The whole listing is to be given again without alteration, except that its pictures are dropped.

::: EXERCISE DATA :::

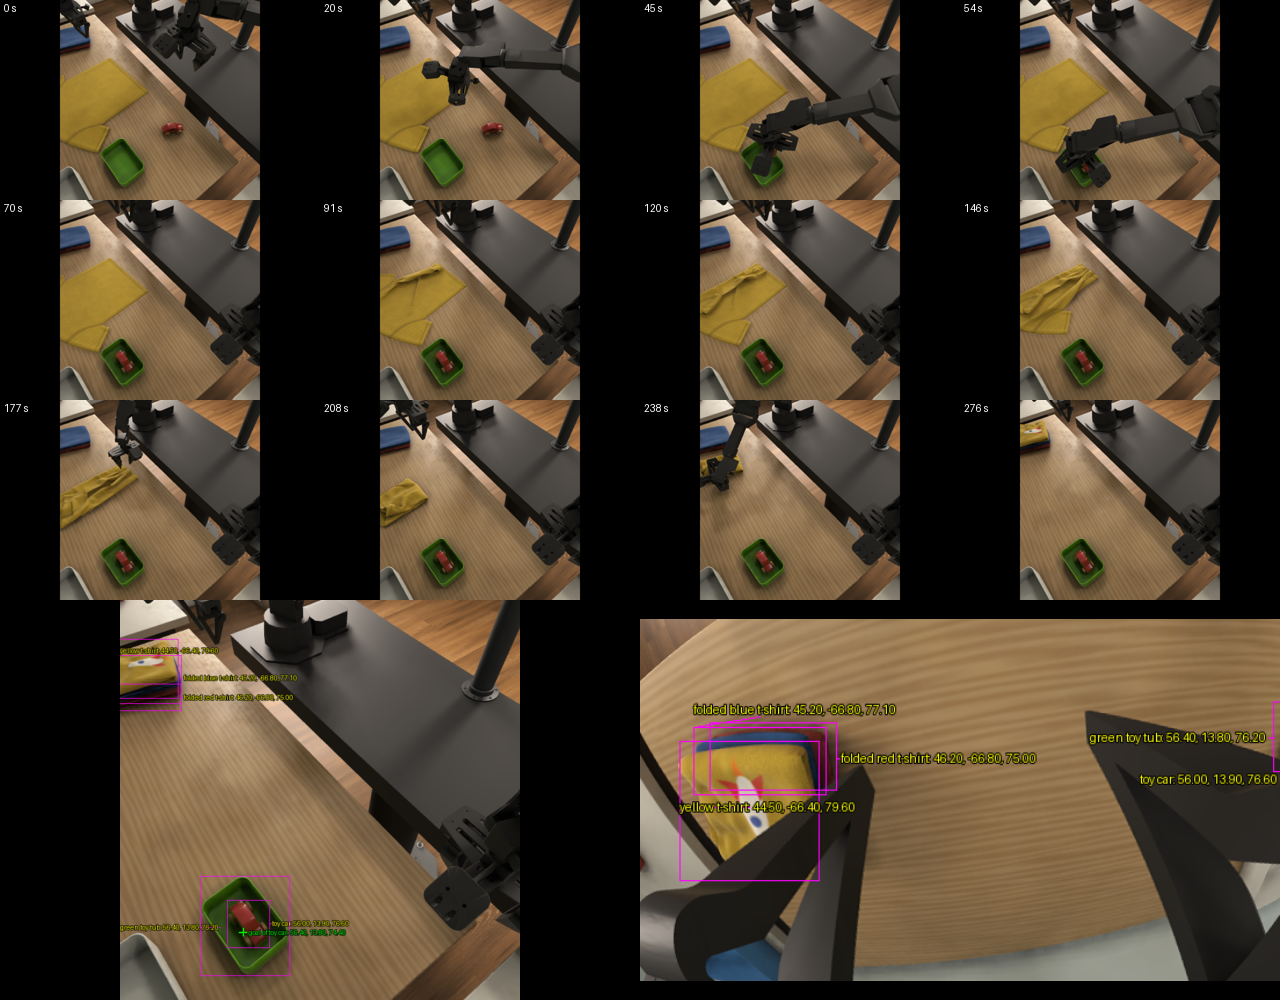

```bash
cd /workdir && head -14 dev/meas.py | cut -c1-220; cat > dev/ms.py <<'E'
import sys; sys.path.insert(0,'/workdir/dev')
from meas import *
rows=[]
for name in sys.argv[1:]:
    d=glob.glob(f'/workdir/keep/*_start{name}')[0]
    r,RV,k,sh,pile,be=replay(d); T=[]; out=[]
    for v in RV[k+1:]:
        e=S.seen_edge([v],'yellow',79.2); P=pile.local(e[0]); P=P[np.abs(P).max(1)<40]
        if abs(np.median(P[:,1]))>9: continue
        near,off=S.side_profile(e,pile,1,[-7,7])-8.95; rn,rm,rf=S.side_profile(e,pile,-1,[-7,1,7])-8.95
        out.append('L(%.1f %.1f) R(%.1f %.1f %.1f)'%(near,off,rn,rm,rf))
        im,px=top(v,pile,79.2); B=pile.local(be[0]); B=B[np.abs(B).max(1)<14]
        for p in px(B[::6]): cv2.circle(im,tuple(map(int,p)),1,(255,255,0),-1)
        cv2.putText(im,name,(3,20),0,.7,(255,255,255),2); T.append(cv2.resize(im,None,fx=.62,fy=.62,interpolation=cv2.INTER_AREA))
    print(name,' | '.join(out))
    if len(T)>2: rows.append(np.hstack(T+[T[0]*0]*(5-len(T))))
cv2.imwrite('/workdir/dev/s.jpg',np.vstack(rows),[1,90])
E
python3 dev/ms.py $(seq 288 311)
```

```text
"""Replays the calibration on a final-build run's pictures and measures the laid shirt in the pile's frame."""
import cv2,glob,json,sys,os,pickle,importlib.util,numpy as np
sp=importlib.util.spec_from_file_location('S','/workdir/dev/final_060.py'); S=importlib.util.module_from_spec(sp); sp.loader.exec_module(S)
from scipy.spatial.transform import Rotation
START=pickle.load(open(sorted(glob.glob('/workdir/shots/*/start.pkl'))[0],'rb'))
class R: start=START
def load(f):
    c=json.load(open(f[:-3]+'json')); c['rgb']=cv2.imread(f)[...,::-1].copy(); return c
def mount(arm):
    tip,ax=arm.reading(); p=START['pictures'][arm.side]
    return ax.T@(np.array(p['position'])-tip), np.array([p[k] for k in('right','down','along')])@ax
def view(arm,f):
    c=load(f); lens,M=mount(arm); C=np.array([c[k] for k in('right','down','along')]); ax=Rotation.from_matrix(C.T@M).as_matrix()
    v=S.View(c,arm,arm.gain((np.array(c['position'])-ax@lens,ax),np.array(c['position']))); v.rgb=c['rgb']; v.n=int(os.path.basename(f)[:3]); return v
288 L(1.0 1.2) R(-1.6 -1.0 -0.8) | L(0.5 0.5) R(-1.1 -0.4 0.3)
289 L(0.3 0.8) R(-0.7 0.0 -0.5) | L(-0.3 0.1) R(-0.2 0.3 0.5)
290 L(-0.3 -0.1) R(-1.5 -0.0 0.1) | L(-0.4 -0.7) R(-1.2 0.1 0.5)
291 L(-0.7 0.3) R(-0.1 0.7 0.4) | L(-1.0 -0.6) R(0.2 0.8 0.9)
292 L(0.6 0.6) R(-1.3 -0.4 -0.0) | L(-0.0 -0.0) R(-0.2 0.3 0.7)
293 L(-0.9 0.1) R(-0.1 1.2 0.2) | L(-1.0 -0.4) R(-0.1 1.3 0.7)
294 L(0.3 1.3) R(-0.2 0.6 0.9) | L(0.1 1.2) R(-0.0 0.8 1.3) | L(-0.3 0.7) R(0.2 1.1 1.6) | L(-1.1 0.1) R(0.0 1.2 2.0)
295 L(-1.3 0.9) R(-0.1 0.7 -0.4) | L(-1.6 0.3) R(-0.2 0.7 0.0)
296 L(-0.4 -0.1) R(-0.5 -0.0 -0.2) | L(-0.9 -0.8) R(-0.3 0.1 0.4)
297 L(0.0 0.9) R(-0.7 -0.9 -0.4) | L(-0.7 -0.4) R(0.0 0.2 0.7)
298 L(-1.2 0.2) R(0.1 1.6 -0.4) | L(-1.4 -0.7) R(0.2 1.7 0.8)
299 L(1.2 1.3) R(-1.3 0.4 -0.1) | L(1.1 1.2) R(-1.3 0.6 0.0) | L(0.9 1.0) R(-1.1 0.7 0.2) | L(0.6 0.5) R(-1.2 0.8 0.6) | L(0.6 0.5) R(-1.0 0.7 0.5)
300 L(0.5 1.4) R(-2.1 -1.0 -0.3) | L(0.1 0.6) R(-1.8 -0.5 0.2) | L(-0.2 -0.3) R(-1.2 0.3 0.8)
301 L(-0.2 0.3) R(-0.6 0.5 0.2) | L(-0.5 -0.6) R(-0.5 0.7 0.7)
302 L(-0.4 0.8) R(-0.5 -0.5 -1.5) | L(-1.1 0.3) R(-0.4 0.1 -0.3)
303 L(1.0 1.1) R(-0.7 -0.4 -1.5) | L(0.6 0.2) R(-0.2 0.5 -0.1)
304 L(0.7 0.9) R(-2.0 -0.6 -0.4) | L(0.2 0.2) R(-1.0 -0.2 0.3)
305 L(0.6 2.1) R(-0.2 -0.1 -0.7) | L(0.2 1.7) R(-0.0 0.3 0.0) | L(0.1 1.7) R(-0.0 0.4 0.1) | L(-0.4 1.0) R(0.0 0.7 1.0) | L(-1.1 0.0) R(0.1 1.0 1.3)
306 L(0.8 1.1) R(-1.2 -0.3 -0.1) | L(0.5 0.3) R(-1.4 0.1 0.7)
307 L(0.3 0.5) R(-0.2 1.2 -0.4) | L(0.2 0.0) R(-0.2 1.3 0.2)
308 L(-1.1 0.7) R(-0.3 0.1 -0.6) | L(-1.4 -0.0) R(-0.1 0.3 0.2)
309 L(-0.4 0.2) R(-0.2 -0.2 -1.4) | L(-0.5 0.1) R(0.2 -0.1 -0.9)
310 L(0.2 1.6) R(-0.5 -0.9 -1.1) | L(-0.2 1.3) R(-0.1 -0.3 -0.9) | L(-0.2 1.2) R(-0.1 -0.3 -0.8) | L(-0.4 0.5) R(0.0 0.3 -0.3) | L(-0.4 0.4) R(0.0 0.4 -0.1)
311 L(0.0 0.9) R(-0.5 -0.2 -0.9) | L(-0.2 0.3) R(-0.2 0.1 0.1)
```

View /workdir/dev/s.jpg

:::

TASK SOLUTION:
```bash
cd /workdir && head -14 dev/meas.py | cut -c1-220; cat > dev/ms.py <<'E'
import sys; sys.path.insert(0,'/workdir/dev')
from meas import *
rows=[]
for name in sys.argv[1:]:
    d=glob.glob(f'/workdir/keep/*_start{name}')[0]
    r,RV,k,sh,pile,be=replay(d); T=[]; out=[]
    for v in RV[k+1:]:
        e=S.seen_edge([v],'yellow',79.2); P=pile.local(e[0]); P=P[np.abs(P).max(1)<40]
        if abs(np.median(P[:,1]))>9: continue
        near,off=S.side_profile(e,pile,1,[-7,7])-8.95; rn,rm,rf=S.side_profile(e,pile,-1,[-7,1,7])-8.95
        out.append('L(%.1f %.1f) R(%.1f %.1f %.1f)'%(near,off,rn,rm,rf))
        im,px=top(v,pile,79.2); B=pile.local(be[0]); B=B[np.abs(B).max(1)<14]
        for p in px(B[::6]): cv2.circle(im,tuple(map(int,p)),1,(255,255,0),-1)
        cv2.putText(im,name,(3,20),0,.7,(255,255,255),2); T.append(cv2.resize(im,None,fx=.62,fy=.62,interpolation=cv2.INTER_AREA))
    print(name,' | '.join(out))
    if len(T)>2: rows.append(np.hstack(T+[T[0]*0]*(5-len(T))))
cv2.imwrite('/workdir/dev/s.jpg',np.vstack(rows),[1,90])
E
python3 dev/ms.py $(seq 288 311)
```

```text
"""Replays the calibration on a final-build run's pictures and measures the laid shirt in the pile's frame."""
import cv2,glob,json,sys,os,pickle,importlib.util,numpy as np
sp=importlib.util.spec_from_file_location('S','/workdir/dev/final_060.py'); S=importlib.util.module_from_spec(sp); sp.loader.exec_module(S)
from scipy.spatial.transform import Rotation
START=pickle.load(open(sorted(glob.glob('/workdir/shots/*/start.pkl'))[0],'rb'))
class R: start=START
def load(f):
    c=json.load(open(f[:-3]+'json')); c['rgb']=cv2.imread(f)[...,::-1].copy(); return c
def mount(arm):
    tip,ax=arm.reading(); p=START['pictures'][arm.side]
    return ax.T@(np.array(p['position'])-tip), np.array([p[k] for k in('right','down','along')])@ax
def view(arm,f):
    c=load(f); lens,M=mount(arm); C=np.array([c[k] for k in('right','down','along')]); ax=Rotation.from_matrix(C.T@M).as_matrix()
    v=S.View(c,arm,arm.gain((np.array(c['position'])-ax@lens,ax),np.array(c['position']))); v.rgb=c['rgb']; v.n=int(os.path.basename(f)[:3]); return v
288 L(1.0 1.2) R(-1.6 -1.0 -0.8) | L(0.5 0.5) R(-1.1 -0.4 0.3)
289 L(0.3 0.8) R(-0.7 0.0 -0.5) | L(-0.3 0.1) R(-0.2 0.3 0.5)
290 L(-0.3 -0.1) R(-1.5 -0.0 0.1) | L(-0.4 -0.7) R(-1.2 0.1 0.5)
291 L(-0.7 0.3) R(-0.1 0.7 0.4) | L(-1.0 -0.6) R(0.2 0.8 0.9)
292 L(0.6 0.6) R(-1.3 -0.4 -0.0) | L(-0.0 -0.0) R(-0.2 0.3 0.7)
293 L(-0.9 0.1) R(-0.1 1.2 0.2) | L(-1.0 -0.4) R(-0.1 1.3 0.7)
294 L(0.3 1.3) R(-0.2 0.6 0.9) | L(0.1 1.2) R(-0.0 0.8 1.3) | L(-0.3 0.7) R(0.2 1.1 1.6) | L(-1.1 0.1) R(0.0 1.2 2.0)
295 L(-1.3 0.9) R(-0.1 0.7 -0.4) | L(-1.6 0.3) R(-0.2 0.7 0.0)
296 L(-0.4 -0.1) R(-0.5 -0.0 -0.2) | L(-0.9 -0.8) R(-0.3 0.1 0.4)
297 L(0.0 0.9) R(-0.7 -0.9 -0.4) | L(-0.7 -0.4) R(0.0 0.2 0.7)
298 L(-1.2 0.2) R(0.1 1.6 -0.4) | L(-1.4 -0.7) R(0.2 1.7 0.8)
299 L(1.2 1.3) R(-1.3 0.4 -0.1) | L(1.1 1.2) R(-1.3 0.6 0.0) | L(0.9 1.0) R(-1.1 0.7 0.2) | L(0.6 0.5) R(-1.2 0.8 0.6) | L(0.6 0.5) R(-1.0 0.7 0.5)
300 L(0.5 1.4) R(-2.1 -1.0 -0.3) | L(0.1 0.6) R(-1.8 -0.5 0.2) | L(-0.2 -0.3) R(-1.2 0.3 0.8)
301 L(-0.2 0.3) R(-0.6 0.5 0.2) | L(-0.5 -0.6) R(-0.5 0.7 0.7)
302 L(-0.4 0.8) R(-0.5 -0.5 -1.5) | L(-1.1 0.3) R(-0.4 0.1 -0.3)
303 L(1.0 1.1) R(-0.7 -0.4 -1.5) | L(0.6 0.2) R(-0.2 0.5 -0.1)
304 L(0.7 0.9) R(-2.0 -0.6 -0.4) | L(0.2 0.2) R(-1.0 -0.2 0.3)
305 L(0.6 2.1) R(-0.2 -0.1 -0.7) | L(0.2 1.7) R(-0.0 0.3 0.0) | L(0.1 1.7) R(-0.0 0.4 0.1) | L(-0.4 1.0) R(0.0 0.7 1.0) | L(-1.1 0.0) R(0.1 1.0 1.3)
306 L(0.8 1.1) R(-1.2 -0.3 -0.1) | L(0.5 0.3) R(-1.4 0.1 0.7)
307 L(0.3 0.5) R(-0.2 1.2 -0.4) | L(0.2 0.0) R(-0.2 1.3 0.2)
308 L(-1.1 0.7) R(-0.3 0.1 -0.6) | L(-1.4 -0.0) R(-0.1 0.3 0.2)
309 L(-0.4 0.2) R(-0.2 -0.2 -1.4) | L(-0.5 0.1) R(0.2 -0.1 -0.9)
310 L(0.2 1.6) R(-0.5 -0.9 -1.1) | L(-0.2 1.3) R(-0.1 -0.3 -0.9) | L(-0.2 1.2) R(-0.1 -0.3 -0.8) | L(-0.4 0.5) R(0.0 0.3 -0.3) | L(-0.4 0.4) R(0.0 0.4 -0.1)
311 L(0.0 0.9) R(-0.5 -0.2 -0.9) | L(-0.2 0.3) R(-0.2 0.1 0.1)
```

View /workdir/dev/s.jpg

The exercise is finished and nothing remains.